Der sportliche, nicht-rauchende und stets gesund wirkende 45jährige, der plötzlich an den Folgen eines Herzinfarkts stirbt, gehört sehr häufig zu jenen 20 Prozent der Bevölkerung, die genetisch bedingt eine erhöhte Lipoprotein(a)-Konzentration und damit ein doppelt so hohes Risiko für Herzkreislauferkrankungen haben. Zur bislang mit vielen Fragen behafteten Regulation der Lp(a)-Konzentrationen gibt es nun neue Erkenntnisse aus der Sektion für Genetische Epidemiologie.

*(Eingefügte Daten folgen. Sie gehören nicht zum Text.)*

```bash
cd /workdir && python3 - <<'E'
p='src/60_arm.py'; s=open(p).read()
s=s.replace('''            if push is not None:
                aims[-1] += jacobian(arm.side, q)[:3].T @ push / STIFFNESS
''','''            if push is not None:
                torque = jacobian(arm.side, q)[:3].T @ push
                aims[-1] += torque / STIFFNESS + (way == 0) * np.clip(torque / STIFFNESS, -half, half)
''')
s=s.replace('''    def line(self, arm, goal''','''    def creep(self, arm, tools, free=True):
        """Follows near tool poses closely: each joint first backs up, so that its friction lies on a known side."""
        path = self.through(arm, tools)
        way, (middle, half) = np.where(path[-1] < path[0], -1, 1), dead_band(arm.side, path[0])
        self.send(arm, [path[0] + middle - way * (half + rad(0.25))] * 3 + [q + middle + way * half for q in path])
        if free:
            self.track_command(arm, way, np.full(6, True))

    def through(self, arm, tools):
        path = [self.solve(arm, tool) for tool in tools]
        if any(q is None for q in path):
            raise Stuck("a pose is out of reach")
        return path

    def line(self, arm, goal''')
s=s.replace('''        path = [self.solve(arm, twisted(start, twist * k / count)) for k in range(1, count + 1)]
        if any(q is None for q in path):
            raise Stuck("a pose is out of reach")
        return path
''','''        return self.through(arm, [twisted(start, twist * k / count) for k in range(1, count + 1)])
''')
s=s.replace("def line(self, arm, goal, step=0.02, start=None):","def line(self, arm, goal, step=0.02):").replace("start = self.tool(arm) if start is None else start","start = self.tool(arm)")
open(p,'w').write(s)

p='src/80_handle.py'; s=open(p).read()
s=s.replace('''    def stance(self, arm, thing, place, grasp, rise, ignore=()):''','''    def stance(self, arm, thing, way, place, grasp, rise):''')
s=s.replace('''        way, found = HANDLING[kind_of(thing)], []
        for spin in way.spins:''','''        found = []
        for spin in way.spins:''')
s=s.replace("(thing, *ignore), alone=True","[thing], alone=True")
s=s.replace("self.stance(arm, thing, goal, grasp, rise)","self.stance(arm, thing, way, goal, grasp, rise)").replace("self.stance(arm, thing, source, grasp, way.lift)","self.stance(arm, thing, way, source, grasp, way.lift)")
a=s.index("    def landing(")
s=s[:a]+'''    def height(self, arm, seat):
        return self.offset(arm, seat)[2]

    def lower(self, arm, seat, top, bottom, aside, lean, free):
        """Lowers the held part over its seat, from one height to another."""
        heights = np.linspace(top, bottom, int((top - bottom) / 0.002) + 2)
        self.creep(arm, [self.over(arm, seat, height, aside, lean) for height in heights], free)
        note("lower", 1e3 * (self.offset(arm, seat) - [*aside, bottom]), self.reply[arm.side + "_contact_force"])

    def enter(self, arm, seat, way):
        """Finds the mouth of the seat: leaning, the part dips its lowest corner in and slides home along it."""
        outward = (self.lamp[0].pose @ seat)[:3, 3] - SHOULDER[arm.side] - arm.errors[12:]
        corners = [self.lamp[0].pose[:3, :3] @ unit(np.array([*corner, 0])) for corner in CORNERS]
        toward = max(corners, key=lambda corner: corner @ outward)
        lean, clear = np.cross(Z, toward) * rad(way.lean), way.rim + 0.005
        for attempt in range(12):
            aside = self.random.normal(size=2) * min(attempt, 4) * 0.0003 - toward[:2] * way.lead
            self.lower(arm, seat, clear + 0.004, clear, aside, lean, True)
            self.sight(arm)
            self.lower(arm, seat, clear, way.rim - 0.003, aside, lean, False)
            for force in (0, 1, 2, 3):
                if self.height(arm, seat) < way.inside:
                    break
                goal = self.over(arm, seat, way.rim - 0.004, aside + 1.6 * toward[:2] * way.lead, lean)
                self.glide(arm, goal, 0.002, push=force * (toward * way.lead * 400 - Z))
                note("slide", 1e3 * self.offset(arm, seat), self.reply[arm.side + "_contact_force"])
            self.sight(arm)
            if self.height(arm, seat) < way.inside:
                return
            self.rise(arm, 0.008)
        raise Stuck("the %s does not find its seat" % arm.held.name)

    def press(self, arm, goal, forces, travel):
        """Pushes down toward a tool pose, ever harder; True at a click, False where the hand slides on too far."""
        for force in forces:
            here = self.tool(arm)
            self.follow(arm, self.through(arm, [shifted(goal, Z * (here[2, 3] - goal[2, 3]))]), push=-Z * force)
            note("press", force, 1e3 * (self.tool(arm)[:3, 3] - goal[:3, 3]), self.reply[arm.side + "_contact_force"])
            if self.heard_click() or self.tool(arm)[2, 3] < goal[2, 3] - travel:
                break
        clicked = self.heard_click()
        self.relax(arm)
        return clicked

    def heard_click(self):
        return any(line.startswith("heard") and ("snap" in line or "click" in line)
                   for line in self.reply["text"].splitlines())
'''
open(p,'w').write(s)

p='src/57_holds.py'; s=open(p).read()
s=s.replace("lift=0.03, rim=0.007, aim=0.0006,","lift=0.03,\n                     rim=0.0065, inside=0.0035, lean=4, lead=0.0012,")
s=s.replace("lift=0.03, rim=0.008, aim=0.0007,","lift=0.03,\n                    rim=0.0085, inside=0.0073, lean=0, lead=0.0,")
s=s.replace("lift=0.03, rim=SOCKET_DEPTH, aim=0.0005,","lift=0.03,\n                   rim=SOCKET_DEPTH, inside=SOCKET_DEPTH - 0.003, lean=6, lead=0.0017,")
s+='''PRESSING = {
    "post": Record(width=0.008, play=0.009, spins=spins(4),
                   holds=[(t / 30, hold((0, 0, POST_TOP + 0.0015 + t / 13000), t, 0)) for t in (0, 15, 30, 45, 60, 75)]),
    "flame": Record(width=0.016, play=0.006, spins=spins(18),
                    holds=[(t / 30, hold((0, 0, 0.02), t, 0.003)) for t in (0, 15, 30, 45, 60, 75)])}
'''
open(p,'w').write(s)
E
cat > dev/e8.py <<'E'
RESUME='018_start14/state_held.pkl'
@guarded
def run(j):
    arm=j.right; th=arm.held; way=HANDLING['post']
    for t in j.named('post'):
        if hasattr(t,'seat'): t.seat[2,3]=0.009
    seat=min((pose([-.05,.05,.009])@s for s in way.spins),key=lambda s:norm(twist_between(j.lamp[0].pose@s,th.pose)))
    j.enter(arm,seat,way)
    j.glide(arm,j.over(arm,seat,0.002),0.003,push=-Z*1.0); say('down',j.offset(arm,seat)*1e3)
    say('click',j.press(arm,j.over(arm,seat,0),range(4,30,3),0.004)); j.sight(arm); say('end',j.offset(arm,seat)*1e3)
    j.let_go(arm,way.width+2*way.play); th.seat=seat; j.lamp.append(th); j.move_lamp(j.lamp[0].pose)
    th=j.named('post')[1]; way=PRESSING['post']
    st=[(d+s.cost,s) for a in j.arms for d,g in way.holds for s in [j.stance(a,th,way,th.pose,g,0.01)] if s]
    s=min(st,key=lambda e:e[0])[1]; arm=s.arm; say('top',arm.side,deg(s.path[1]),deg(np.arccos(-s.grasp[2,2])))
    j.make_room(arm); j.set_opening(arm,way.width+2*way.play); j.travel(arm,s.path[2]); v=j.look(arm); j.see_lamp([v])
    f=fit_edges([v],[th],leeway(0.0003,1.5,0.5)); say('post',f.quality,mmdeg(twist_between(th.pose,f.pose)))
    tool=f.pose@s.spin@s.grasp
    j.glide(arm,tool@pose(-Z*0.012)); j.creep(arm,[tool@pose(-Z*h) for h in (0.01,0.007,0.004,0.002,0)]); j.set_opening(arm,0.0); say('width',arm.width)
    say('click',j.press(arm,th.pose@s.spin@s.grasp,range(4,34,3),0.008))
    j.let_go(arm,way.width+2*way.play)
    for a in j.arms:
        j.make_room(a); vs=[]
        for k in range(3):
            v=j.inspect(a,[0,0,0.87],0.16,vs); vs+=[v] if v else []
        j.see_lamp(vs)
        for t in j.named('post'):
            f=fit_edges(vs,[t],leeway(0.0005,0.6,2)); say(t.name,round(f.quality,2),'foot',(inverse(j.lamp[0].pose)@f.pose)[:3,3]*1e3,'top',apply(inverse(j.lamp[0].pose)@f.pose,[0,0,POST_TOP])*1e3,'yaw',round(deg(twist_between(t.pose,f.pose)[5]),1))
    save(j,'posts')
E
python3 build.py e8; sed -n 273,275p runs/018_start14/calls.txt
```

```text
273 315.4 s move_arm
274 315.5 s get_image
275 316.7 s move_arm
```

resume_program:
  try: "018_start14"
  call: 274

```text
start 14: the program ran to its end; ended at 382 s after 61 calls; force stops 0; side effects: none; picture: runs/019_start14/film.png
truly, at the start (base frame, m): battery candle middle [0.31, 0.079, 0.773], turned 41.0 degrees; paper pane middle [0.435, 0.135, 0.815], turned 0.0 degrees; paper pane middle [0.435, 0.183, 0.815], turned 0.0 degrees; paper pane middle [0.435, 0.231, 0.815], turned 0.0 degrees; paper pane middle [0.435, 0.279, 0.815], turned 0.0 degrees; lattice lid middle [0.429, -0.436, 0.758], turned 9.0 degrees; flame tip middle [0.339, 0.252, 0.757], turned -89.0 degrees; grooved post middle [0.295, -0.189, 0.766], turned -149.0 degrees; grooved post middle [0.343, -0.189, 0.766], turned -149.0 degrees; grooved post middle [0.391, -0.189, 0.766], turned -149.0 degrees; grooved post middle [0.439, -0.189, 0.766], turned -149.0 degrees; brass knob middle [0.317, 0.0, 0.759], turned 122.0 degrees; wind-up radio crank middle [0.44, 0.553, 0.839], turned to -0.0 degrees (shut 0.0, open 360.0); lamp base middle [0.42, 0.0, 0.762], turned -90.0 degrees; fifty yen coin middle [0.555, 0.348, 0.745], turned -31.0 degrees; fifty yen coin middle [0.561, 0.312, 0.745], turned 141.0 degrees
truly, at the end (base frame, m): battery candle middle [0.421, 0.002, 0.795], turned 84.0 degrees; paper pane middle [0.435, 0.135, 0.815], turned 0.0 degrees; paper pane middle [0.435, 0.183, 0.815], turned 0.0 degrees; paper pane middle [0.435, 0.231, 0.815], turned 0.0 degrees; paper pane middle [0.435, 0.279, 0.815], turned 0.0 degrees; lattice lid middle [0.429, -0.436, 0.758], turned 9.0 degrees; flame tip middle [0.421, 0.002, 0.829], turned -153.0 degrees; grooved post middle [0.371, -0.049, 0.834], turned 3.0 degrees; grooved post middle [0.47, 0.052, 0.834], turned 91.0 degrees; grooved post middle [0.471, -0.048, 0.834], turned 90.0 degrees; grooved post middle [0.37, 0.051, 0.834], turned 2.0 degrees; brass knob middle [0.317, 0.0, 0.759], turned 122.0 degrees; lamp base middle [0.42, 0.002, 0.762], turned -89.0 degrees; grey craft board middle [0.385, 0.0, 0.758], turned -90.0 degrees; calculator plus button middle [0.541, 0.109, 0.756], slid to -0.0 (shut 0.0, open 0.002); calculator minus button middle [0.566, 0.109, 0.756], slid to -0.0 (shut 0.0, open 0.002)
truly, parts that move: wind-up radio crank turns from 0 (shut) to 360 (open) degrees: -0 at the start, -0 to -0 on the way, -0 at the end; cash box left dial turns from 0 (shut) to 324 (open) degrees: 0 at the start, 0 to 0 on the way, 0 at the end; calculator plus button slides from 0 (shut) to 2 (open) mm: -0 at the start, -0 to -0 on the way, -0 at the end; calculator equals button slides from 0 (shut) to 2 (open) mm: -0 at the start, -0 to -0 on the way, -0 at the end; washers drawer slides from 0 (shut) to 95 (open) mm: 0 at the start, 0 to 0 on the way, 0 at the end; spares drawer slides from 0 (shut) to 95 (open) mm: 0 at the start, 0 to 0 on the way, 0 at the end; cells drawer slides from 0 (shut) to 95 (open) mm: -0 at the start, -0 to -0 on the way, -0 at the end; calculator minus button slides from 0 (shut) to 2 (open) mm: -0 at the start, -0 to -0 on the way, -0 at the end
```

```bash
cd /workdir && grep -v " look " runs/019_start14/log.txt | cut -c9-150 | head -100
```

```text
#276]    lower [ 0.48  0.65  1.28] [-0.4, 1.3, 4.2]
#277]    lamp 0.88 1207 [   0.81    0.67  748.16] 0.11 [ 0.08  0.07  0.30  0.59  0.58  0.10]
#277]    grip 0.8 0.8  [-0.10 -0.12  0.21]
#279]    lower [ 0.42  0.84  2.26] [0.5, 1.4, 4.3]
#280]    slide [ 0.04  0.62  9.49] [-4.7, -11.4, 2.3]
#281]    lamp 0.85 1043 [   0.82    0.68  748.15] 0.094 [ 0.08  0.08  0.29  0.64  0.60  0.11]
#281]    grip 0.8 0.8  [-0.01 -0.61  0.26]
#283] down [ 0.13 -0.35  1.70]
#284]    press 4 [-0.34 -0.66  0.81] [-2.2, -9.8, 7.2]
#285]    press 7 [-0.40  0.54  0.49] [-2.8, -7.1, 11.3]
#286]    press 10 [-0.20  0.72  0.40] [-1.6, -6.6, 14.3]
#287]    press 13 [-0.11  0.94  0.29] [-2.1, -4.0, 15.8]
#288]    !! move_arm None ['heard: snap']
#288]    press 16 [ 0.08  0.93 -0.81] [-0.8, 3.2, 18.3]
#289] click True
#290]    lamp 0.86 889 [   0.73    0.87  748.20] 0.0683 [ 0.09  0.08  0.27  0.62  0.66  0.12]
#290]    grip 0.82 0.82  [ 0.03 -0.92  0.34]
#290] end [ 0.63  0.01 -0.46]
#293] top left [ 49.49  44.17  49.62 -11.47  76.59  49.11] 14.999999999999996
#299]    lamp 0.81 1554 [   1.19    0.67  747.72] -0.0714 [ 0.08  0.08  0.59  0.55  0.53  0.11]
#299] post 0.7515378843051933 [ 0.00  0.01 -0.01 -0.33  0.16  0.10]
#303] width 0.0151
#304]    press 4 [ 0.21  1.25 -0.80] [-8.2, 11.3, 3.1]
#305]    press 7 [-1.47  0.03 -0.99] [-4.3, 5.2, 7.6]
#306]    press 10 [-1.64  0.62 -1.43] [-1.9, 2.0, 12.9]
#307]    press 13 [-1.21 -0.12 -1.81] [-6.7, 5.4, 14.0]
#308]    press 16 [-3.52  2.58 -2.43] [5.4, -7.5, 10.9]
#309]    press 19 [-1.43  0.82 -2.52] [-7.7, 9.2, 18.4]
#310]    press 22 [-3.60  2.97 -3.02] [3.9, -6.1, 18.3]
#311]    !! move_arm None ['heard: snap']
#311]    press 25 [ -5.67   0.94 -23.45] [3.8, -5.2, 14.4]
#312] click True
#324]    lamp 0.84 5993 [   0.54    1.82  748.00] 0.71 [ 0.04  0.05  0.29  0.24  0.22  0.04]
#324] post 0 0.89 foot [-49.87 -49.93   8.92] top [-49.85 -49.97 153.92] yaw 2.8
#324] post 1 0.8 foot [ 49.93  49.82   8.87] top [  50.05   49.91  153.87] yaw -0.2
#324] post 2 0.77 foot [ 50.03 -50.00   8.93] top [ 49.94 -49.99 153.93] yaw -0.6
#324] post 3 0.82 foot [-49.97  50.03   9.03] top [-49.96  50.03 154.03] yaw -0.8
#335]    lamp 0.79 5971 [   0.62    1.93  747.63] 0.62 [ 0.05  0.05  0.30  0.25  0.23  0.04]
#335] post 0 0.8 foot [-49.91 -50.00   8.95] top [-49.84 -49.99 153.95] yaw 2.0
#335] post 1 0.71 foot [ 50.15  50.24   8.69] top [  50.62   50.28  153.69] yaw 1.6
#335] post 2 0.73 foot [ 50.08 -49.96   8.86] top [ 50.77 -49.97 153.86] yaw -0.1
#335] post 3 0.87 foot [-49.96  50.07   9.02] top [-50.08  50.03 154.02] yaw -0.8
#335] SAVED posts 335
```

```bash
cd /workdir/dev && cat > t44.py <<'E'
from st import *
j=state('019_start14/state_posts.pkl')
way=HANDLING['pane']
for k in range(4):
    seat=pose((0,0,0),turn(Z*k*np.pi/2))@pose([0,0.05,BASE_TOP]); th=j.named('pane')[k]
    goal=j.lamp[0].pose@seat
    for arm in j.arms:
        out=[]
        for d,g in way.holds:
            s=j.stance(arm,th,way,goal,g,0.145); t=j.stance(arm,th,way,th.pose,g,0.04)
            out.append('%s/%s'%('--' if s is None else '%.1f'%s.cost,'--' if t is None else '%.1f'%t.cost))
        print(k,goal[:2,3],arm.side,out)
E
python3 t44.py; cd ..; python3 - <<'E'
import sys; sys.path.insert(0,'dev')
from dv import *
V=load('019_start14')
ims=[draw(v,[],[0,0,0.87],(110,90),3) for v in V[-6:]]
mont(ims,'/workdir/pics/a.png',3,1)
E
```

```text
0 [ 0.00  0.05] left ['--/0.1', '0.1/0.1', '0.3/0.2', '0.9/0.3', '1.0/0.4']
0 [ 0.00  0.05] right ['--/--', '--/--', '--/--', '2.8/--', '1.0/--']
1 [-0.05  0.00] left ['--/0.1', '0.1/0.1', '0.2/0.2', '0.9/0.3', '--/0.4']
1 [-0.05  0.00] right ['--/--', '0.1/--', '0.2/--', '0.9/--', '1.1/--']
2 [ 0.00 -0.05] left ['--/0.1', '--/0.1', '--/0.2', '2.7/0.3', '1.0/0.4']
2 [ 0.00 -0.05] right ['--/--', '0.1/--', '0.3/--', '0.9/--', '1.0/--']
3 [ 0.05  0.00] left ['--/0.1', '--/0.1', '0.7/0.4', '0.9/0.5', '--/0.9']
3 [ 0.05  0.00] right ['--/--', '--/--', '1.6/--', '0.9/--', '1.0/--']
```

An der Sektion für Gentische Epidemiologie der Medizinischen Universität Innsbruck (Direktor: Univ.-Prof. Dr. Florian Kronenberg) wird Lp(a) – 1963 erstmals beschrieben und bereits vor Jahren als einer der wichtigsten kardiovaskulären Risikofaktoren erkannt – bereits seit vielen Jahren intensiv beforscht. Schon vor 30 Jahren veröffentlichte der ehemalige Vorstand der Sektion für Humangenetik, em. Univ.-Prof. Dr. Gerd Utermann, mit seinem Team die grundlegendsten Arbeiten zur Lp(a)-Genetik.

Mit der aktuellen Forschungsarbeit, in der erstmals eine neue, weit verbreitete und für niedrige Lp(a)-Konzentrationen verantwortliche Genvariante beschrieben wird, schaffte es das Forschungsteam um Florian Kronenberg nun im „fast track“-Verfahren in das renommierte European Heart Journal.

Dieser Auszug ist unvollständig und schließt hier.